D 2000. R,B,M: Dito Tsintsadze. K: Benedict Neuenfels. S: Stephan Krumbiegel. M: Miriam, Udo Schöbel u.a. P: Peter Rommel. D: Nicole Seelig, Misel Maticevic, Lasha Bakradze, Elie James Blezes u.a.
100 Min. Advanced ab 3.5.01

Out of Mannheim

Von Annette Kilzer Das Kino besitzt diese eigentümliche Dichotomie, Mythen zu bilden und den Trends genauso oft hinterherzuhecheln, Utopien zu entwerfen, um real existierende soziale Verhältnisse lange zu ignorieren. Mit einer ebenso unverständlichen wie unverschämten Verspätung hat das deutsche Kino endlich Leben, Lieben und Leiden von Migranten als Stoff für seine Stories entdeckt.

Und zwar nicht nur für – leider zu oft schwer dräuende – Problem- oder Autorenfilme, sondern für das ganze Filmspektrum von No- über Low-Budget bis manchmal sogar Mini-Major-Produktionen quer durch die Genres und Spielarten, von plus minus null bis Kanak Attack, von Freunde bis England. Was zu einer Häufung führt, die nicht kalkuliert wirkt wie vor einigen Jahren die Klone von Erfolgsgeschichten à la Knockin' on Heaven's Door oder Der bewegte Mann, die aber dennoch den Eindruck erweckt, als avanciere Multi-Kulti gerade zum High Concept des deutschen Arthouse-Films. Ähnlich wie Geschichten von einsamen Zweiflern und verlorenen Seelen, die Short Cuts-mäßig durchs Leben und die Großstadt driften.

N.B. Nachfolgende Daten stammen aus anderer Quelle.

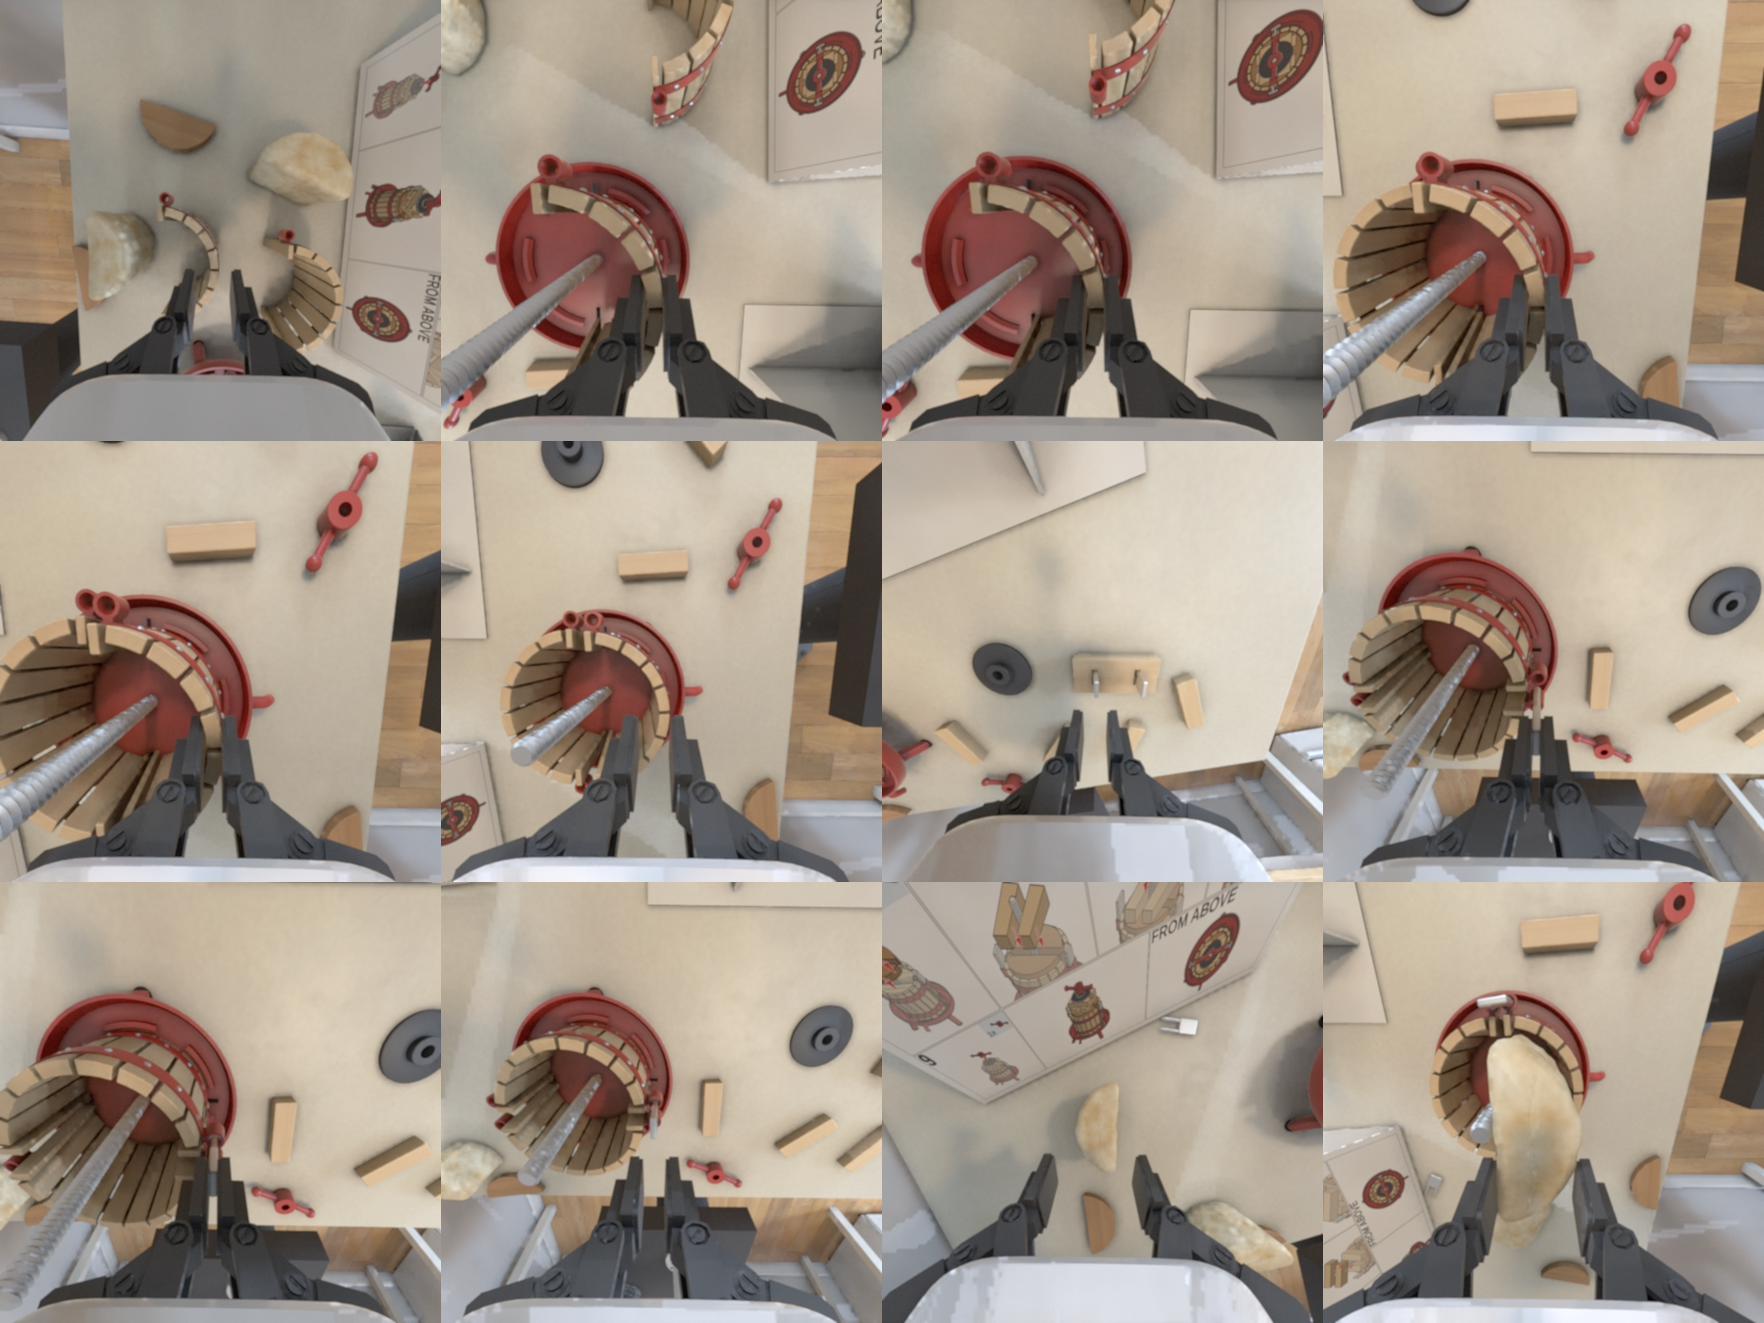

Lost Killers ist ein Film aus der Schnittmenge dieser beiden Prinzipien. Und ein unerwartetes Meisterwerk. Ein Film, der Melancholie mit mitreißendem Mutterwitz verbindet, der traurig macht und gleichzeitig tröstet. Auch das ist einer dieser Widersprüche, die nur im Kino so wunderbar zusammengehen…

Der Titel von Dito Tsintsadzes zweitem Spielfilm, sieben Jahre nach seinem mit dem Silbernen Leoparden ausgezeichneten Debüt Zghvardze (Am Rande), läßt eigentlich einen Thriller vermuten. Doch der Krimi-Plot, in dem der Kroate Branko und der aus Georgien stammende Merab versuchen, mit einem einzigen gezielten Schuß auf einen russischen Geschäftsmann ins große Geschäft des internationalen Auftragsmordes einzusteigen, ist nur einer von vielen miteinander verwobenen Handlungssträngen. Er bestimmt eher den Ton als das Thema des Films und dient der Charakterisierung der Figuren mehr als dem ernsthaften Versuch, Krimispannung zu erzeugen.

Szenen zwischen Tragikomik und Slapstick: Merab rennt vor lauter Nervosität ständig aufs Klo, Branko rüffelt ihn wegen der dadurch verpaßten Chancen, obwohl offensichtlich ist, daß auch seine großspurigen Posen und coolen Sprüche eher aus Pulp Fiction adaptiert als echter Ausdruck einer abgebrühten Killer-Mentalität sind. Doch die beiden sind vielleicht lost, aber nicht einsam. Sie gehören zur Szene und sind dabei doch Außenseiter der Gesellschaft, denn ihr Lebensmittelpunkt ist eine Rotlichtkneipe am Mannheimer Güterbahnhof, dort, wo die vietnamesische Nutte Lan anschaffen geht, die wegen ihres schlechten Gebisses meist vergeblich auf Freier wartet und der als Erinnerung an ihre Familie nur ein paar Zähne ihrer Mutter und die Asche ihres Vaters geblieben sind. Und wo sie den Haitiianer Carlos kennenlernt, der sich mit einer illegalen Nierenspende den Traum von Australien verwirklichen will.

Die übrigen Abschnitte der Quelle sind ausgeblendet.